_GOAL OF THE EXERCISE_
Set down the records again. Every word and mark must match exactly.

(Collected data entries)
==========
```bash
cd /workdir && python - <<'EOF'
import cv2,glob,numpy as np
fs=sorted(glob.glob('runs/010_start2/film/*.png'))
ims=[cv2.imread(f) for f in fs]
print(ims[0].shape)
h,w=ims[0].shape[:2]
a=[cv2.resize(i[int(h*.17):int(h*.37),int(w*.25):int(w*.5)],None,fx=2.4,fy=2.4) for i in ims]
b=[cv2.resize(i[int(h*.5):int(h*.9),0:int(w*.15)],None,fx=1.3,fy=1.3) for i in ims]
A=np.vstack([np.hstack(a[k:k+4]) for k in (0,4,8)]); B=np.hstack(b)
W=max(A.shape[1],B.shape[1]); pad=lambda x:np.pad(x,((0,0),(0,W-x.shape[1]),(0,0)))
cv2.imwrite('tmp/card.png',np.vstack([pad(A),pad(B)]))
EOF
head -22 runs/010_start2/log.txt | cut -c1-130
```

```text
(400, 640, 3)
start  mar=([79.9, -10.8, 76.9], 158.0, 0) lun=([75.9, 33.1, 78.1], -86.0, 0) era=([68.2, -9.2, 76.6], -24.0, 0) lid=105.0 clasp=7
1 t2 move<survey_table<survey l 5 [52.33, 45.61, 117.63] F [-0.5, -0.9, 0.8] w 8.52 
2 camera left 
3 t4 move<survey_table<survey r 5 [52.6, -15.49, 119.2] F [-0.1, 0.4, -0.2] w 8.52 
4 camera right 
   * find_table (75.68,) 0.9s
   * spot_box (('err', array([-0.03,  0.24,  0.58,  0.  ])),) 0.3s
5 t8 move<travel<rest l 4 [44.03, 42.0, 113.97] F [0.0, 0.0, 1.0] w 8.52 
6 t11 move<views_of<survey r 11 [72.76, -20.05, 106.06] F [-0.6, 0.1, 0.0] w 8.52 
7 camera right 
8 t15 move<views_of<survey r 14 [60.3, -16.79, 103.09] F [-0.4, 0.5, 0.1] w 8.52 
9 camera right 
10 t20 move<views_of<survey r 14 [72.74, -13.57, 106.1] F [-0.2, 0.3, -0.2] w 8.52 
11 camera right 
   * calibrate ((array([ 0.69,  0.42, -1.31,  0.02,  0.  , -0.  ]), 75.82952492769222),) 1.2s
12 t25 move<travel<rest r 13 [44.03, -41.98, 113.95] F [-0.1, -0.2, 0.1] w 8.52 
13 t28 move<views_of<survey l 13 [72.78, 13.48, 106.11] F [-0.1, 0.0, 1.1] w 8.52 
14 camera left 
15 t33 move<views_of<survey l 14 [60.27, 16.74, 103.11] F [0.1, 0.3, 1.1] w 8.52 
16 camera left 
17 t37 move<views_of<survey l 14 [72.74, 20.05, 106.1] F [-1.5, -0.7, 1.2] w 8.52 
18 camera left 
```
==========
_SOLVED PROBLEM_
```bash
cd /workdir && python - <<'EOF'
import cv2,glob,numpy as np
fs=sorted(glob.glob('runs/010_start2/film/*.png'))
ims=[cv2.imread(f) for f in fs]
print(ims[0].shape)
h,w=ims[0].shape[:2]
a=[cv2.resize(i[int(h*.17):int(h*.37),int(w*.25):int(w*.5)],None,fx=2.4,fy=2.4) for i in ims]
b=[cv2.resize(i[int(h*.5):int(h*.9),0:int(w*.15)],None,fx=1.3,fy=1.3) for i in ims]
A=np.vstack([np.hstack(a[k:k+4]) for k in (0,4,8)]); B=np.hstack(b)
W=max(A.shape[1],B.shape[1]); pad=lambda x:np.pad(x,((0,0),(0,W-x.shape[1]),(0,0)))
cv2.imwrite('tmp/card.png',np.vstack([pad(A),pad(B)]))
EOF
head -22 runs/010_start2/log.txt | cut -c1-130
```

```text
(400, 640, 3)
start  mar=([79.9, -10.8, 76.9], 158.0, 0) lun=([75.9, 33.1, 78.1], -86.0, 0) era=([68.2, -9.2, 76.6], -24.0, 0) lid=105.0 clasp=7
1 t2 move<survey_table<survey l 5 [52.33, 45.61, 117.63] F [-0.5, -0.9, 0.8] w 8.52 
2 camera left 
3 t4 move<survey_table<survey r 5 [52.6, -15.49, 119.2] F [-0.1, 0.4, -0.2] w 8.52 
4 camera right 
   * find_table (75.68,) 0.9s
   * spot_box (('err', array([-0.03,  0.24,  0.58,  0.  ])),) 0.3s
5 t8 move<travel<rest l 4 [44.03, 42.0, 113.97] F [0.0, 0.0, 1.0] w 8.52 
6 t11 move<views_of<survey r 11 [72.76, -20.05, 106.06] F [-0.6, 0.1, 0.0] w 8.52 
7 camera right 
8 t15 move<views_of<survey r 14 [60.3, -16.79, 103.09] F [-0.4, 0.5, 0.1] w 8.52 
9 camera right 
10 t20 move<views_of<survey r 14 [72.74, -13.57, 106.1] F [-0.2, 0.3, -0.2] w 8.52 
11 camera right 
   * calibrate ((array([ 0.69,  0.42, -1.31,  0.02,  0.  , -0.  ]), 75.82952492769222),) 1.2s
12 t25 move<travel<rest r 13 [44.03, -41.98, 113.95] F [-0.1, -0.2, 0.1] w 8.52 
13 t28 move<views_of<survey l 13 [72.78, 13.48, 106.11] F [-0.1, 0.0, 1.1] w 8.52 
14 camera left 
15 t33 move<views_of<survey l 14 [60.27, 16.74, 103.11] F [0.1, 0.3, 1.1] w 8.52 
16 camera left 
17 t37 move<views_of<survey l 14 [72.74, 20.05, 106.1] F [-1.5, -0.7, 1.2] w 8.52 
18 camera left 
```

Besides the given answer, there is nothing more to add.